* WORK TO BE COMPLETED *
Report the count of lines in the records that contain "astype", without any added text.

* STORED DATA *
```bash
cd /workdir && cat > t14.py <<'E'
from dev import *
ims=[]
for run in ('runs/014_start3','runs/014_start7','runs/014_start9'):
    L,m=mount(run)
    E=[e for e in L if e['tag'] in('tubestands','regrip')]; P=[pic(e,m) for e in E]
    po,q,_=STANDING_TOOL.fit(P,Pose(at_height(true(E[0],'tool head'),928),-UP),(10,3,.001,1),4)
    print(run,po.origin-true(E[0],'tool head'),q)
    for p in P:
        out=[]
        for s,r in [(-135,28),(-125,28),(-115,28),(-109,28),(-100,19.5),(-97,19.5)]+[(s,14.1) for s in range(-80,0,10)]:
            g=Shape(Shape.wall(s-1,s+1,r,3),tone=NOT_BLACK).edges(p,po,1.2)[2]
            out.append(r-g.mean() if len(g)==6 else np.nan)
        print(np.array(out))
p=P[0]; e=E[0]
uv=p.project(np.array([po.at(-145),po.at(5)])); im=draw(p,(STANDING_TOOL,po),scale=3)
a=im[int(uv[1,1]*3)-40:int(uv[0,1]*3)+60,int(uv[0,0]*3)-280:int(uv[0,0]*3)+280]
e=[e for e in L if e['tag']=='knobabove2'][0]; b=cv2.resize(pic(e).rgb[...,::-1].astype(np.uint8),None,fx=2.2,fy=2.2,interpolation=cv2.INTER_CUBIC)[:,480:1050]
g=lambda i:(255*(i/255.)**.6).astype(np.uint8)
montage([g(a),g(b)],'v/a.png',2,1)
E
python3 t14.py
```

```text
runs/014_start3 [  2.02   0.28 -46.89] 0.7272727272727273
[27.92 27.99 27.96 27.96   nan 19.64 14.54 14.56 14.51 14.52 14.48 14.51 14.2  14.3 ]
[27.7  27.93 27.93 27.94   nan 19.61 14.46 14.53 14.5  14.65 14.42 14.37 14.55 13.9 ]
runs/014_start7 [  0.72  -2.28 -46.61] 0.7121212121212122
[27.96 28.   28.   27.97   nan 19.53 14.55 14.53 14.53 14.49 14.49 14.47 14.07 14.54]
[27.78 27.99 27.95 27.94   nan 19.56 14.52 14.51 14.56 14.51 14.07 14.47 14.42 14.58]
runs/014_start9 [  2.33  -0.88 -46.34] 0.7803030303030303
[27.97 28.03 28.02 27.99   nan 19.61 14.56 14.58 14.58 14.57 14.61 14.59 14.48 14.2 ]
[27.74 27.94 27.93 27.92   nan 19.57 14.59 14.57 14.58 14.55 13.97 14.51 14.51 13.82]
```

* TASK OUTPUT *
2